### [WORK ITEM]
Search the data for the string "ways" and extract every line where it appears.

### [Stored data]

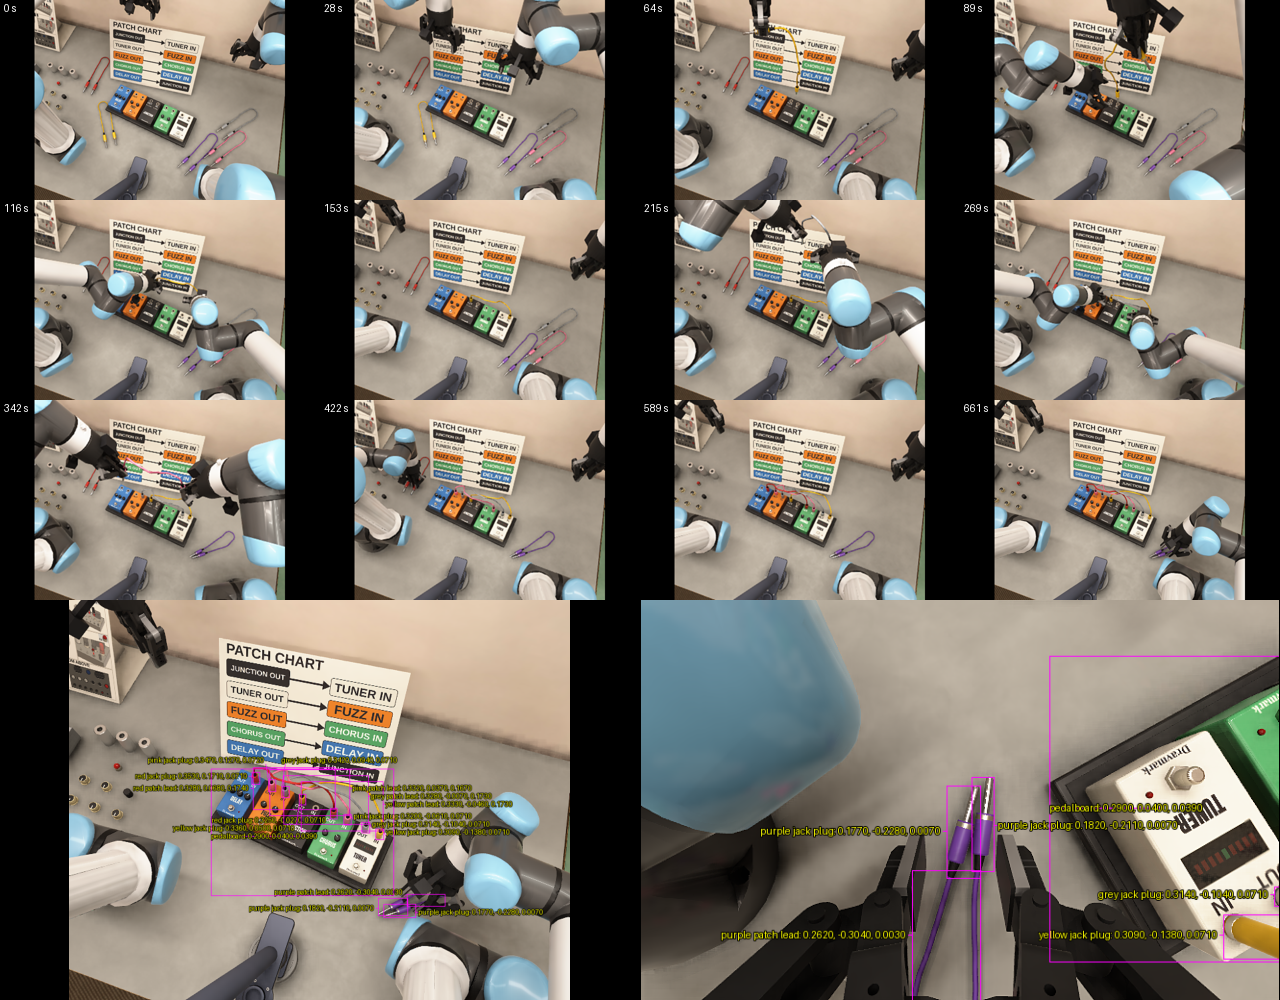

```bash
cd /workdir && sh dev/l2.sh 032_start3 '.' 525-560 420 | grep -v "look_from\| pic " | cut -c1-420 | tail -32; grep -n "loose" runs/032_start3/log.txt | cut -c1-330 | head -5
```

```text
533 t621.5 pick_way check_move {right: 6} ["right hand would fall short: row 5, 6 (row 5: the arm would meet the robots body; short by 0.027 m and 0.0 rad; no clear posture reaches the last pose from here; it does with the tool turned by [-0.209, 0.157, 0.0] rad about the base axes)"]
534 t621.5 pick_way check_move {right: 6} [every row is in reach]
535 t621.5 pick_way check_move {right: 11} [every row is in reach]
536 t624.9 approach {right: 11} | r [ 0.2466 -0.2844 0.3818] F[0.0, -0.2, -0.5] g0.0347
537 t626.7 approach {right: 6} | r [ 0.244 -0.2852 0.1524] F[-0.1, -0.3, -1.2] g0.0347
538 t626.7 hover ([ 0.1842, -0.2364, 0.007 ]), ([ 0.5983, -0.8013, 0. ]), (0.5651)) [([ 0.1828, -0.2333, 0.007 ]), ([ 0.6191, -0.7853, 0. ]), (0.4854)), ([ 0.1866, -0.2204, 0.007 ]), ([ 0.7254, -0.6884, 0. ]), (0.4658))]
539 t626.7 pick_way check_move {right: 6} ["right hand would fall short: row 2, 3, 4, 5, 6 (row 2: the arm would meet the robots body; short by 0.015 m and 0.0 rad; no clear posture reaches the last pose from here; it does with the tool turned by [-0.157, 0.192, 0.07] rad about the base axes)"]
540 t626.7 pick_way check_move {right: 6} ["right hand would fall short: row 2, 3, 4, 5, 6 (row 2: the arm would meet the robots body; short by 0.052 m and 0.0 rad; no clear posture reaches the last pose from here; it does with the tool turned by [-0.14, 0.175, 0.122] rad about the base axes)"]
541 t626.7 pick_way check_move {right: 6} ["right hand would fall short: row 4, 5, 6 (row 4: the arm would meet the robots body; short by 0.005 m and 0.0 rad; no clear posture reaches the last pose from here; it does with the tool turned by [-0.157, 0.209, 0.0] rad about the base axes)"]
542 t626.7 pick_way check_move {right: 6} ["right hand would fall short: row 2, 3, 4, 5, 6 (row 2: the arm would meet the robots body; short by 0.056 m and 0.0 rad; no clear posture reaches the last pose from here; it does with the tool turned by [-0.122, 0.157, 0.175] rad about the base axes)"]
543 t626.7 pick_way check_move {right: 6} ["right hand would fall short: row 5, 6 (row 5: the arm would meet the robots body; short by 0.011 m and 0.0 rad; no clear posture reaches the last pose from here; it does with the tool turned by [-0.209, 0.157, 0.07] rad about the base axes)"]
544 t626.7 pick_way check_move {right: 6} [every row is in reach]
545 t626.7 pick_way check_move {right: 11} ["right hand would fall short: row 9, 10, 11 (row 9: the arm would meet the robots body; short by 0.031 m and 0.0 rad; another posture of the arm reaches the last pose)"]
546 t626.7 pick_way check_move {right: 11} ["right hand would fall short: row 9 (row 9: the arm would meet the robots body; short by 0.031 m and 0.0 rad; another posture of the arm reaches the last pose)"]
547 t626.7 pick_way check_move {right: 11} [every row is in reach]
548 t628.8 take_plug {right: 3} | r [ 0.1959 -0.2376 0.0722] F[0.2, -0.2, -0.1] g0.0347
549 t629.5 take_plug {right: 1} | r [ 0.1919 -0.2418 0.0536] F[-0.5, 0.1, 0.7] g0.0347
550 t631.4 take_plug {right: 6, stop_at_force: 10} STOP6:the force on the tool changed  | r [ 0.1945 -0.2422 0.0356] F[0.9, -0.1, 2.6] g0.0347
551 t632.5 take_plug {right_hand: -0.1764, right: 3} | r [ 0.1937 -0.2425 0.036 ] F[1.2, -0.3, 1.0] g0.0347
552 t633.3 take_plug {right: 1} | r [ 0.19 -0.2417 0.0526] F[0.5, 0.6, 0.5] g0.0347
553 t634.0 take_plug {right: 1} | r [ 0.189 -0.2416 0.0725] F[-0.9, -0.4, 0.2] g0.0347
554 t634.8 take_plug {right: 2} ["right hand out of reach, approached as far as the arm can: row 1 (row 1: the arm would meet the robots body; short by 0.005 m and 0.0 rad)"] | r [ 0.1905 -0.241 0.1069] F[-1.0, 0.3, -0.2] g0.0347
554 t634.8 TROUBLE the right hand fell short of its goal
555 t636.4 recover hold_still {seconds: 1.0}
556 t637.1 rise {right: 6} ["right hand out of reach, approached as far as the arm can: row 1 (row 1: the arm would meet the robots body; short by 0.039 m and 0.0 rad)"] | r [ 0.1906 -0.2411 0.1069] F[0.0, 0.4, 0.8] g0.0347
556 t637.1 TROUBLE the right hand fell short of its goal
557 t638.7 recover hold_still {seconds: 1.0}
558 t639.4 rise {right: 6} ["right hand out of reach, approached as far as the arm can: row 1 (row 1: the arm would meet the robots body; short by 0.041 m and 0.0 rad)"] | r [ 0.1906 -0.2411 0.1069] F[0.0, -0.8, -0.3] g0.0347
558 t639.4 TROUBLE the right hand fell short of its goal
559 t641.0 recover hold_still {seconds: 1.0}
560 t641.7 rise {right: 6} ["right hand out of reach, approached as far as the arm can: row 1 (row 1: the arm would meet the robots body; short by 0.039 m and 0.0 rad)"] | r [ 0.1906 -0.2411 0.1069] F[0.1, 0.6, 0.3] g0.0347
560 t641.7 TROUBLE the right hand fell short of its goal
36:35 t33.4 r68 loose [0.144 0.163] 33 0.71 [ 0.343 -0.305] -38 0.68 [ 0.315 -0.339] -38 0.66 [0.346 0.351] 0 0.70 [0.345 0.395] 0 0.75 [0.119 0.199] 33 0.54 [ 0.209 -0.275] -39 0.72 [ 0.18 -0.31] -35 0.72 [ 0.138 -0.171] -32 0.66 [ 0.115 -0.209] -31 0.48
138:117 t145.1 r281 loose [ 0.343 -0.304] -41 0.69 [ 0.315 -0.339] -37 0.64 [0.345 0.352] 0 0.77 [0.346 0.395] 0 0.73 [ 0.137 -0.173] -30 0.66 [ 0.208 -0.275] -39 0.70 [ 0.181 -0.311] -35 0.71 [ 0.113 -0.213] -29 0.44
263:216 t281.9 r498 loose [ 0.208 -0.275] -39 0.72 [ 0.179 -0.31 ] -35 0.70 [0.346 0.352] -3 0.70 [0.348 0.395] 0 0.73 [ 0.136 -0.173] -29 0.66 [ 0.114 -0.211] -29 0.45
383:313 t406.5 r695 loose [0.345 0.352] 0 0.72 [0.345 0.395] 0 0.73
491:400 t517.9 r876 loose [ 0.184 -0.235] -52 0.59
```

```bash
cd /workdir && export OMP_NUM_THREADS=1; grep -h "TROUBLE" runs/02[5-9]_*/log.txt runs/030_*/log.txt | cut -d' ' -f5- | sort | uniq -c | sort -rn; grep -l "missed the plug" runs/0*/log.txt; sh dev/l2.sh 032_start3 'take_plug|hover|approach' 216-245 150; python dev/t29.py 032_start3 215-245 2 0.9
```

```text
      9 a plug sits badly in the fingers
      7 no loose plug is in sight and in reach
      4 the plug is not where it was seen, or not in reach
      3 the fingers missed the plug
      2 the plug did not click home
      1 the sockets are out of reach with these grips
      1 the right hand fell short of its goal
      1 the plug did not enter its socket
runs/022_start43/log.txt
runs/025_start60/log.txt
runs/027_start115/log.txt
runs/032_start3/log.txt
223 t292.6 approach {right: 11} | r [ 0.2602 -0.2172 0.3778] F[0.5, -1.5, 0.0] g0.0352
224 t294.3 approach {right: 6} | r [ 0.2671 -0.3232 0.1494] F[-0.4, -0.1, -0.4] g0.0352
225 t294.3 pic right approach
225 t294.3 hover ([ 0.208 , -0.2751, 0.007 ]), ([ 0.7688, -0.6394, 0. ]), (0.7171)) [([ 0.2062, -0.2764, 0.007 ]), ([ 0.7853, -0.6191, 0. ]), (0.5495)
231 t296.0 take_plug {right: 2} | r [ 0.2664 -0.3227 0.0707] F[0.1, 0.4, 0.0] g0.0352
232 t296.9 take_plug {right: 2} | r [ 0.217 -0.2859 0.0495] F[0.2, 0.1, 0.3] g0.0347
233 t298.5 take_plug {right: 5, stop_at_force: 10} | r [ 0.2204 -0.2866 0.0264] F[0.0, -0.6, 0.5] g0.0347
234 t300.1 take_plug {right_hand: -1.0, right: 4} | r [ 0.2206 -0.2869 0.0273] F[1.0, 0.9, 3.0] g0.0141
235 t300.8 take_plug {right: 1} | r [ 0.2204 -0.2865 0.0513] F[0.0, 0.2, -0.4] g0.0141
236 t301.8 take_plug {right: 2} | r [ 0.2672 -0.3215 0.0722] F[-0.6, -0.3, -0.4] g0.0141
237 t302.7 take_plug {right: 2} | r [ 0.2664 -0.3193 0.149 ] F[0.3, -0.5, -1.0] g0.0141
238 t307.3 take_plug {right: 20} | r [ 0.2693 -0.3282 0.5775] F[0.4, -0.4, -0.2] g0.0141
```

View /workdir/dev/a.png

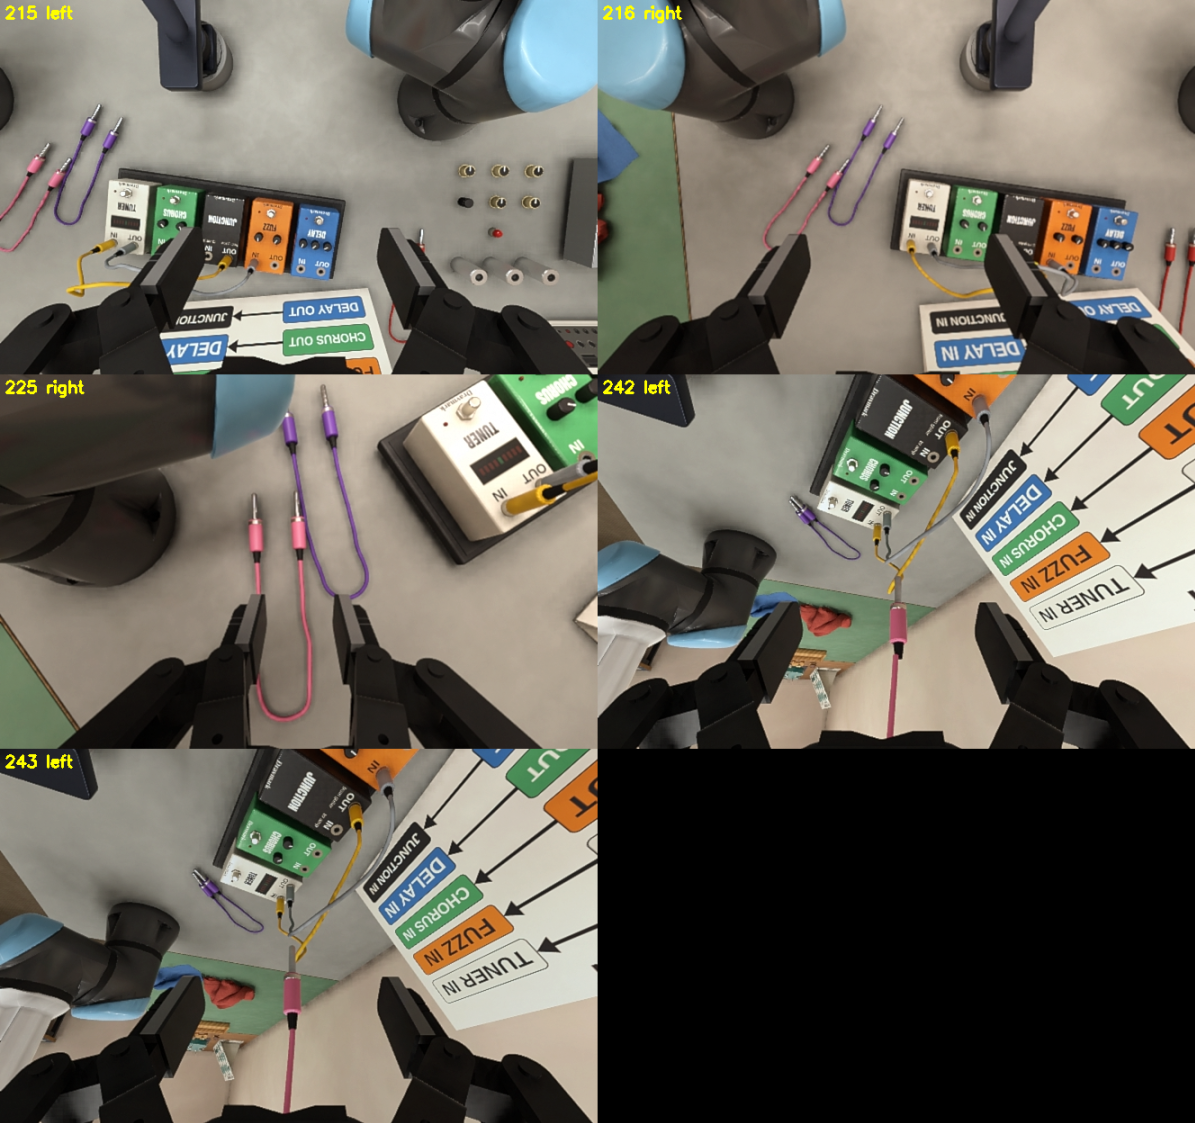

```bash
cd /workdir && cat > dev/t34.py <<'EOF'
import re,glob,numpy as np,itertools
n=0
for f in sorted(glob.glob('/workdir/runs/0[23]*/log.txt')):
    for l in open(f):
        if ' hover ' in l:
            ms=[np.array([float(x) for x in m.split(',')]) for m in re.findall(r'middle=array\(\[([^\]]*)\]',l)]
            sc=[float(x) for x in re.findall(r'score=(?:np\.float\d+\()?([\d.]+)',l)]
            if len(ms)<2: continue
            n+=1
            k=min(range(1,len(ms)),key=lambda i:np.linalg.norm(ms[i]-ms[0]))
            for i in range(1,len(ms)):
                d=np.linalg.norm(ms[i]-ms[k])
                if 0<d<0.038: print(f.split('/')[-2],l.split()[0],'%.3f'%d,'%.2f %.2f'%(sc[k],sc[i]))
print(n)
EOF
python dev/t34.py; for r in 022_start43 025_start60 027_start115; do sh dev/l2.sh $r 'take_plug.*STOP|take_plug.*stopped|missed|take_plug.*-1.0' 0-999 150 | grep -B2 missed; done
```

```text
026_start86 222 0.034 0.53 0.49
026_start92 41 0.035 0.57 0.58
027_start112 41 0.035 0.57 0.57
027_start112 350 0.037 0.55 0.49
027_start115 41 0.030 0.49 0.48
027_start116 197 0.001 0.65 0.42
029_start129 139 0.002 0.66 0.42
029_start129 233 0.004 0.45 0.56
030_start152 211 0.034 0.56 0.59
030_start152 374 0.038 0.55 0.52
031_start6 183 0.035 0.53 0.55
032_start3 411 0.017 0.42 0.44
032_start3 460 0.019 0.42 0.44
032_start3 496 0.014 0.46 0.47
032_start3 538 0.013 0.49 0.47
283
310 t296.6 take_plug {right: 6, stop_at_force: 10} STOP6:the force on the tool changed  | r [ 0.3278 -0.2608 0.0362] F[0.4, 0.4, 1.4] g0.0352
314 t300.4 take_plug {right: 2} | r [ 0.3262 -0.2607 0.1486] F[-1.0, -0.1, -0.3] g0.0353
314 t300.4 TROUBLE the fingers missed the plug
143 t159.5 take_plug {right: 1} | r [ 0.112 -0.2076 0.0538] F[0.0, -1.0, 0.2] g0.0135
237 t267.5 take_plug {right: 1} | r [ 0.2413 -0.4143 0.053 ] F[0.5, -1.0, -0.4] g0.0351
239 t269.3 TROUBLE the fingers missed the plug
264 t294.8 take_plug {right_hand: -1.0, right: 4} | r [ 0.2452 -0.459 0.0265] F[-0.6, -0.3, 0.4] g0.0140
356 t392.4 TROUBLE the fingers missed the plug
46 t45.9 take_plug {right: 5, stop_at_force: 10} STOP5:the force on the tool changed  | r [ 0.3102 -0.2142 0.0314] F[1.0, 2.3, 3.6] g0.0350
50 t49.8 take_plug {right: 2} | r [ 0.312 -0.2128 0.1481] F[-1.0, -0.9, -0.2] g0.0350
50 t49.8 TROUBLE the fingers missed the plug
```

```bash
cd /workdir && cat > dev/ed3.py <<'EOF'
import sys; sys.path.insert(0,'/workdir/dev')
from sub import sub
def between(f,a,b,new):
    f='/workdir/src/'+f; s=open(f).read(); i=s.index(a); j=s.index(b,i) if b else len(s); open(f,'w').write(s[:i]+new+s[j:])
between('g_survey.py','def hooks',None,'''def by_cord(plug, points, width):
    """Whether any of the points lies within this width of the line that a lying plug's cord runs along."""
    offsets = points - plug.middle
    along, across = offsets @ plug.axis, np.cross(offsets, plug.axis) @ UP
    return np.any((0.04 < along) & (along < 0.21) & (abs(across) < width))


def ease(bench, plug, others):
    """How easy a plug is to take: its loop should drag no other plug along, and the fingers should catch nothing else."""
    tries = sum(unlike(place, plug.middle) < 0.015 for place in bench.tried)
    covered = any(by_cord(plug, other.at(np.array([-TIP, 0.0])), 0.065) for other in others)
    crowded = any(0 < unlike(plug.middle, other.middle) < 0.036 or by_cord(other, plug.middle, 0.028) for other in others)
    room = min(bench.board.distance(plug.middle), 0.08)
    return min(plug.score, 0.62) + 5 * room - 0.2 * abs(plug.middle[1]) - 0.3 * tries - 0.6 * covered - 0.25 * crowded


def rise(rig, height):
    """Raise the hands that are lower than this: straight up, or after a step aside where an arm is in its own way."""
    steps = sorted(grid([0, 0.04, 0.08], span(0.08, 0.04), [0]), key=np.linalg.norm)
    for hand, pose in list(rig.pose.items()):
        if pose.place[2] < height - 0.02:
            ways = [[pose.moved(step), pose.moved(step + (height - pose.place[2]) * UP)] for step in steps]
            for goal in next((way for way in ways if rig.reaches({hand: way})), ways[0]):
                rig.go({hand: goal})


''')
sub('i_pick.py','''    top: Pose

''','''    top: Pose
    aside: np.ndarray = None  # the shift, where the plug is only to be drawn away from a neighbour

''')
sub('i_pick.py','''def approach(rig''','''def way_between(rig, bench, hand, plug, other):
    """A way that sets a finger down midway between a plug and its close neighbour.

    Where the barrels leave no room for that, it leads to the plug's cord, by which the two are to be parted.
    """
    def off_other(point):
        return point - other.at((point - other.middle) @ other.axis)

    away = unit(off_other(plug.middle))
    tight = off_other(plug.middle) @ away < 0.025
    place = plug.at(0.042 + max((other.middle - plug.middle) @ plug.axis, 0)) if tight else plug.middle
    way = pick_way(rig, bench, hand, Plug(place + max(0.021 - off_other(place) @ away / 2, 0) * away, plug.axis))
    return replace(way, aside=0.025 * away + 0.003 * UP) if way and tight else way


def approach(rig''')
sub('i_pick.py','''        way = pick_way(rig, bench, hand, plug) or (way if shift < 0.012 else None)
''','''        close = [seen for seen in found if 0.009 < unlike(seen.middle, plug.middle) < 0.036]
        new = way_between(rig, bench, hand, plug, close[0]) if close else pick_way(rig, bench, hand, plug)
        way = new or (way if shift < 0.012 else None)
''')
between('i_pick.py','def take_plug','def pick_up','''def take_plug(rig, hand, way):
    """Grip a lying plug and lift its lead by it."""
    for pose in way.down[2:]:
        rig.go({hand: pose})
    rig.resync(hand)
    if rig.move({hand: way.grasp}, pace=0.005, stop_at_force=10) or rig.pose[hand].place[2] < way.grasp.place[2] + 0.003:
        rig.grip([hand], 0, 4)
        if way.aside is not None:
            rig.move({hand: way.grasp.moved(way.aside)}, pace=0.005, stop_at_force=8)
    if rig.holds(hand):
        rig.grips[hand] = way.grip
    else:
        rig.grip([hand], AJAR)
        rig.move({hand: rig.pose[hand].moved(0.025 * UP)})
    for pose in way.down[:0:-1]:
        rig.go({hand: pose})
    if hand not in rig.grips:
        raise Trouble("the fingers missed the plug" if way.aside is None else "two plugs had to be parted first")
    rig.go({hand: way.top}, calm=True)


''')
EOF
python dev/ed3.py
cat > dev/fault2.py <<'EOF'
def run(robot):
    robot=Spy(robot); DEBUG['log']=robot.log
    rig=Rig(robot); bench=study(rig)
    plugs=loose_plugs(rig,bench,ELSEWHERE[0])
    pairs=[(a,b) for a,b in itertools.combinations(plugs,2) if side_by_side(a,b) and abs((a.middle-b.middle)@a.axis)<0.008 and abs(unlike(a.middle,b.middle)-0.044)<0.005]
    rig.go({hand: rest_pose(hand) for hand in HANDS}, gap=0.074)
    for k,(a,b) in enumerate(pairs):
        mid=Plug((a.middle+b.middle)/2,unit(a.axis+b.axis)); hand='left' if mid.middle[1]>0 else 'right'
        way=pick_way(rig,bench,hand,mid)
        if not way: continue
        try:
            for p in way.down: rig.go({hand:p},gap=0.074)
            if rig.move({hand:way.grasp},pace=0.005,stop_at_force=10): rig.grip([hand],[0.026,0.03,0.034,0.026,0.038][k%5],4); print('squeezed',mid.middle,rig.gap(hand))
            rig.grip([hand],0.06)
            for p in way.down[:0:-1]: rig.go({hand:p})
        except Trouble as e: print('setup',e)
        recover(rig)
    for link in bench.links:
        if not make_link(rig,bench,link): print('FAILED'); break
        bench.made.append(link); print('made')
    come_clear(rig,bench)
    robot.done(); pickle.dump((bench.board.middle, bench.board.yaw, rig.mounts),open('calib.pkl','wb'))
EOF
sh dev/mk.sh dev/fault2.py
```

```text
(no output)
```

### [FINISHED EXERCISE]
            ways = [[pose.moved(step), pose.moved(step + (height - pose.place[2]) * UP)] for step in steps]
            for goal in next((way for way in ways if rig.reaches({hand: way})), ways[0]):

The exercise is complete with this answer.